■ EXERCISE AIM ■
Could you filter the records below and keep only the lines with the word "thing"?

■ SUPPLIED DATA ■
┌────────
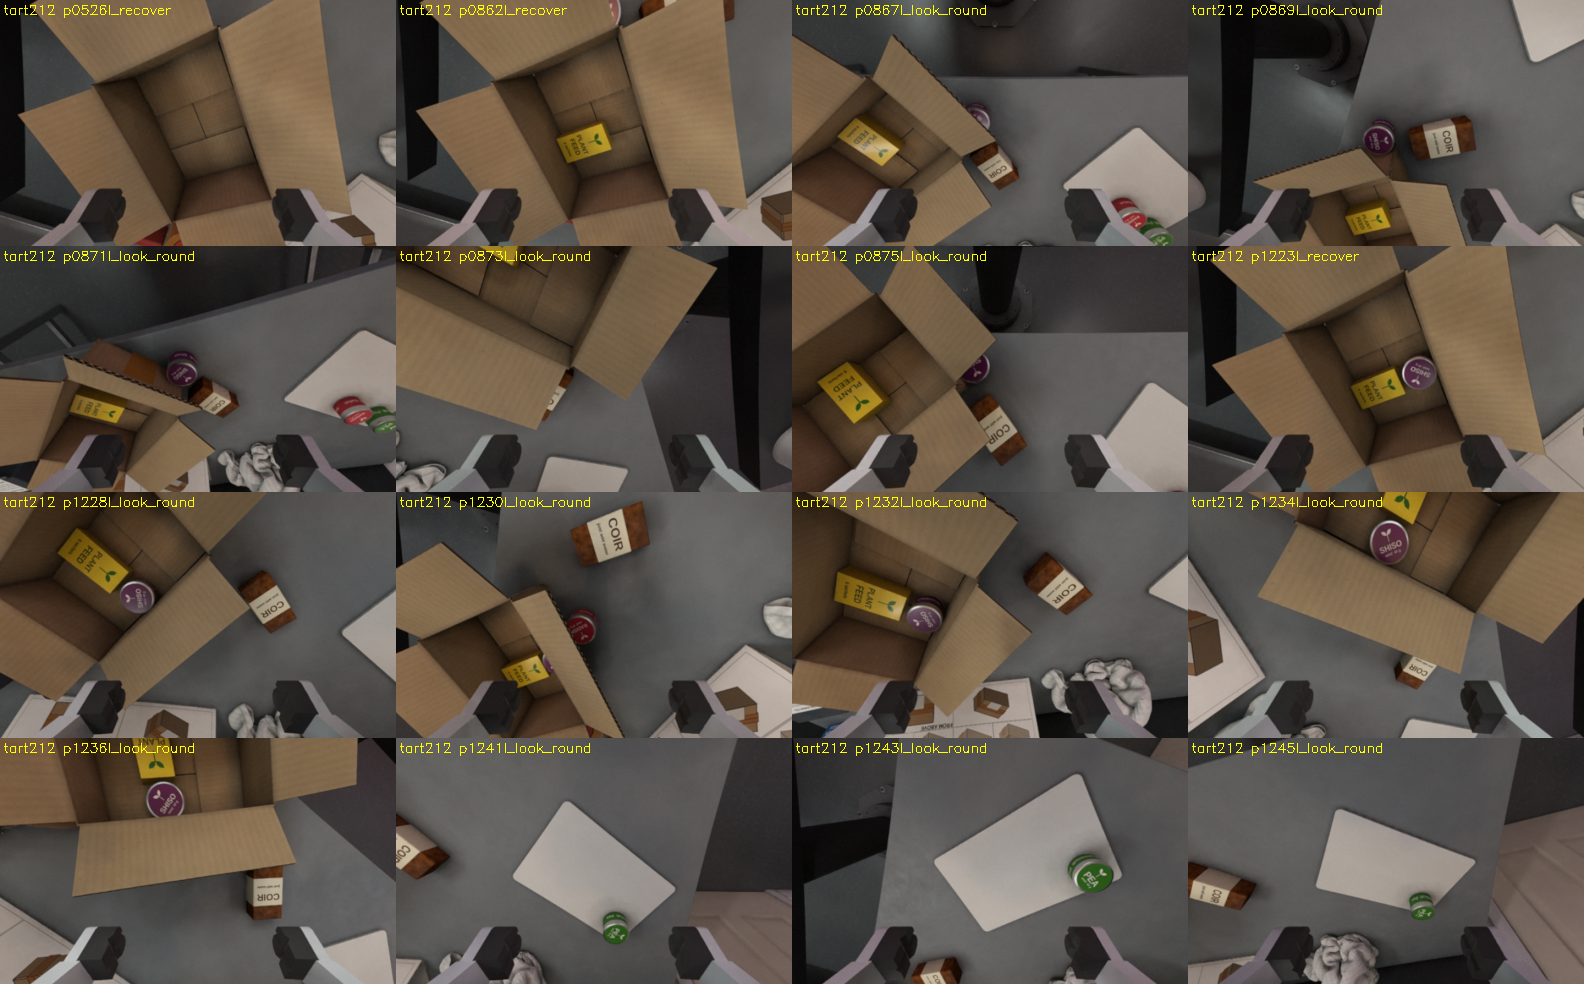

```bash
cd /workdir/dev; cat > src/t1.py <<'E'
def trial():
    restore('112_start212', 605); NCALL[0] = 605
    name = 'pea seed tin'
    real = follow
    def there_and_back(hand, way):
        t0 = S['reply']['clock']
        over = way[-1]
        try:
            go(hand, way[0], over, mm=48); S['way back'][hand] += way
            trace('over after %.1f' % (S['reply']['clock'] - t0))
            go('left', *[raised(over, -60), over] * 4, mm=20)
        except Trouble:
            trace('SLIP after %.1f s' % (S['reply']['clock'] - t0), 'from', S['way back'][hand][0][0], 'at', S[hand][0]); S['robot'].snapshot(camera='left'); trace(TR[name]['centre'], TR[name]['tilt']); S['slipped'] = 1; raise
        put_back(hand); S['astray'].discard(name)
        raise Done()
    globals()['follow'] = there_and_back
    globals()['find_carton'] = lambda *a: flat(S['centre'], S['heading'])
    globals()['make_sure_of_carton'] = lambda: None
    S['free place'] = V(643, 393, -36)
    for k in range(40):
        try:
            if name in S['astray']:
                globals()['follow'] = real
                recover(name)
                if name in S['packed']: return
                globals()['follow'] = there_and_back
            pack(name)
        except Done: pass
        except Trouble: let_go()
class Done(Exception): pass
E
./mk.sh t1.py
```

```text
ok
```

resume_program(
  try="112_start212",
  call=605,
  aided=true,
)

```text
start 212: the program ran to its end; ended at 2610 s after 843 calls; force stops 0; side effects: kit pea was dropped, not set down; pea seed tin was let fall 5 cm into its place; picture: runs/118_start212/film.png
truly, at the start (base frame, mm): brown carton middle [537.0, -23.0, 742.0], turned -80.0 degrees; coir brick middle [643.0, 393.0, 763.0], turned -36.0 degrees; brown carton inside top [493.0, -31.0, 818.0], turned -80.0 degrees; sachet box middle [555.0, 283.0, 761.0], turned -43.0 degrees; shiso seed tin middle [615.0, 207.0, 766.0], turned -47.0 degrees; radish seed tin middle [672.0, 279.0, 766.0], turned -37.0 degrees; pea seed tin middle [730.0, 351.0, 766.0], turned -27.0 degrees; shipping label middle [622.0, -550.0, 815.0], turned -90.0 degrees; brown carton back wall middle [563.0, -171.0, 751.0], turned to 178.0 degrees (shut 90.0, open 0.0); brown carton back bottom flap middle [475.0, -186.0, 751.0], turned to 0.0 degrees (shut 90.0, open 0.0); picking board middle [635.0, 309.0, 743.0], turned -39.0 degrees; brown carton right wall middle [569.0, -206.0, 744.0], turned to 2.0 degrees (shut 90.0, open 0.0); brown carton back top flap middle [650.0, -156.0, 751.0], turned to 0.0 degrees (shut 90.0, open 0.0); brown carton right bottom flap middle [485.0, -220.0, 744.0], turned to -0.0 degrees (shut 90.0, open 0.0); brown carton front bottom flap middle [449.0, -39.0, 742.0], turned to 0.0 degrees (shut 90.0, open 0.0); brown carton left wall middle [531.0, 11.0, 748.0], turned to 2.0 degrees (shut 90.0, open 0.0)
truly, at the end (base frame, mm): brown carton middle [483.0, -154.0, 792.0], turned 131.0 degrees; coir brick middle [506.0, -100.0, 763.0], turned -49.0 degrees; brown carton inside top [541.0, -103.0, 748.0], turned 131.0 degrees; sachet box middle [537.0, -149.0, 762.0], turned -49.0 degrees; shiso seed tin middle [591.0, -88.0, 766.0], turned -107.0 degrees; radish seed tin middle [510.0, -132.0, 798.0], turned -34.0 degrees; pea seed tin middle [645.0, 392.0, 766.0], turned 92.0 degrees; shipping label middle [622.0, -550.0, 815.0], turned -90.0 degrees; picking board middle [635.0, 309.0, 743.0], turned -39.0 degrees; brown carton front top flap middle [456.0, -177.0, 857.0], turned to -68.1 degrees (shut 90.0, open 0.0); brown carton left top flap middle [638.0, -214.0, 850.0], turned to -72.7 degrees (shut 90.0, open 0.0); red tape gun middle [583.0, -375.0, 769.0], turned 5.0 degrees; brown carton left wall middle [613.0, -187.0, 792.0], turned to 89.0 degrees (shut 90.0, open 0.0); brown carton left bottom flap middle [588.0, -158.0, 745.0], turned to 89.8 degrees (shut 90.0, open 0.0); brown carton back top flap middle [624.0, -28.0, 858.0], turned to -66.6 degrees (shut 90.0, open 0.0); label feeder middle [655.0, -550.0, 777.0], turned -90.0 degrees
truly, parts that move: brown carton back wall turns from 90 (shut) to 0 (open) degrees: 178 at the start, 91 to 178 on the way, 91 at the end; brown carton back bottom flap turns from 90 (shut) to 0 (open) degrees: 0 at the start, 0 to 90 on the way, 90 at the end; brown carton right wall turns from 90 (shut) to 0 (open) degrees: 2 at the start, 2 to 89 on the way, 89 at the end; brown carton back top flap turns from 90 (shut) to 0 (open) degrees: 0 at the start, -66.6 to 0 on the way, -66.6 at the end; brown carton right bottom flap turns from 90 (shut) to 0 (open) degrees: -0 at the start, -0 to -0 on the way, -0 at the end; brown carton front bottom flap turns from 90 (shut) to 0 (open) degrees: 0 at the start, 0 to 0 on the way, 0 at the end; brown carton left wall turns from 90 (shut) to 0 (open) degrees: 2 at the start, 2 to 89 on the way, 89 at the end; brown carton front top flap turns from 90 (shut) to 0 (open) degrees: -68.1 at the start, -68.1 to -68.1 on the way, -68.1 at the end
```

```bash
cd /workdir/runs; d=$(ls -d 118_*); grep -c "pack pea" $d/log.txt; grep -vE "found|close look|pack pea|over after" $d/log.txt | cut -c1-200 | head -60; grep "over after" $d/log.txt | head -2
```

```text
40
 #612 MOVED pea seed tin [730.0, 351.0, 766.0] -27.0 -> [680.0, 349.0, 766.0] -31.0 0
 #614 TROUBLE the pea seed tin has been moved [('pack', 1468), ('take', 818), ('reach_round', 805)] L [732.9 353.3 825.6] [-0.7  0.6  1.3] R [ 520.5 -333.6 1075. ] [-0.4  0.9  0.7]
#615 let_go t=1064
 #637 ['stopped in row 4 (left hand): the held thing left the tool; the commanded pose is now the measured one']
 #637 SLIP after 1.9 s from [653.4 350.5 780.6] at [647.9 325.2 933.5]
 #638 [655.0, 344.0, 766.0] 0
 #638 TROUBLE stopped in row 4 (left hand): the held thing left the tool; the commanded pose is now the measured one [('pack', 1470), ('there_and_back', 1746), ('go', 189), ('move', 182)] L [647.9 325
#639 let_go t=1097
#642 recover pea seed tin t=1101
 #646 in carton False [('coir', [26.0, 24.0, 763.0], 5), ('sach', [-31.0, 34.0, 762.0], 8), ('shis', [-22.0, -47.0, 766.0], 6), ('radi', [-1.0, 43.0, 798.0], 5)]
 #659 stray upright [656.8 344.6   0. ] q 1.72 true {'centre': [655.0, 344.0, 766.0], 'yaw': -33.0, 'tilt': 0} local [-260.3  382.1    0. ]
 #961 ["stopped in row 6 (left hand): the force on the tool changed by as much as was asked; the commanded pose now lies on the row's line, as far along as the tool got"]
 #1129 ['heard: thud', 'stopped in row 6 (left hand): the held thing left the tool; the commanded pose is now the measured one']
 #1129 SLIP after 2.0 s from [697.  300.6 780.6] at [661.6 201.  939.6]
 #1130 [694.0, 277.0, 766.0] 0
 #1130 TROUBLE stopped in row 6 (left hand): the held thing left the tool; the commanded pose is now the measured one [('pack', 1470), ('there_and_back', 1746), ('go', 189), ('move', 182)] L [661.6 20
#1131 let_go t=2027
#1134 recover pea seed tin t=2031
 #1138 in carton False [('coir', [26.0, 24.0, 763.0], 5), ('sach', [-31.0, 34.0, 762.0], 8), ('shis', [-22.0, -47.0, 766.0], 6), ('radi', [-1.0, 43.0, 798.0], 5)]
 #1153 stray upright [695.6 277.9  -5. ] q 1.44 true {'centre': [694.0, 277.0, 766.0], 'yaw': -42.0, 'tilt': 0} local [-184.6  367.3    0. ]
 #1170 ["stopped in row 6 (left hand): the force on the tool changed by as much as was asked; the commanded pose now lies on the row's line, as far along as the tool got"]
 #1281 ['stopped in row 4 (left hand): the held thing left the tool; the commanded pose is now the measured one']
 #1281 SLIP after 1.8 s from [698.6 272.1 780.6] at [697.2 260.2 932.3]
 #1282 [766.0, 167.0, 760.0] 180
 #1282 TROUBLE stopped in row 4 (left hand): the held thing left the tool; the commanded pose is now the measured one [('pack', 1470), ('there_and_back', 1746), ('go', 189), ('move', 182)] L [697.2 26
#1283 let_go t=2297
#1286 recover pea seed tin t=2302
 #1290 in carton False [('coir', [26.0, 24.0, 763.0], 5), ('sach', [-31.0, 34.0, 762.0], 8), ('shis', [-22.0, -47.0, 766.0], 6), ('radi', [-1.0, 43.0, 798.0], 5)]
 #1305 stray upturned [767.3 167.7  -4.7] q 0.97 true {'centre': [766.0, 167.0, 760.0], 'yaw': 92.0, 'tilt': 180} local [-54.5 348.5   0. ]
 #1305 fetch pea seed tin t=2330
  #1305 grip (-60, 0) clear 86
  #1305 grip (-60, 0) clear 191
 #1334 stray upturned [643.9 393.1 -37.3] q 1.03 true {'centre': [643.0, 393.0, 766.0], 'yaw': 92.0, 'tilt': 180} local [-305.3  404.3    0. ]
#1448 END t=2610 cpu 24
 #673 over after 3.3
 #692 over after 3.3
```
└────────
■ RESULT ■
 #637 ['stopped in row 4 (left hand): the held thing left the tool; the commanded pose is now the measured one']
 #638 TROUBLE stopped in row 4 (left hand): the held thing left the tool; the commanded pose is now the measured one [('pack', 1470), ('there_and_back', 1746), ('go', 189), ('move', 182)] L [647.9 325
 #1129 ['heard: thud', 'stopped in row 6 (left hand): the held thing left the tool; the commanded pose is now the measured one']
 #1130 TROUBLE stopped in row 6 (left hand): the held thing left the tool; the commanded pose is now the measured one [('pack', 1470), ('there_and_back', 1746), ('go', 189), ('move', 182)] L [661.6 20
 #1281 ['stopped in row 4 (left hand): the held thing left the tool; the commanded pose is now the measured one']
 #1282 TROUBLE stopped in row 4 (left hand): the held thing left the tool; the commanded pose is now the measured one [('pack', 1470), ('there_and_back', 1746), ('go', 189), ('move', 182)] L [697.2 26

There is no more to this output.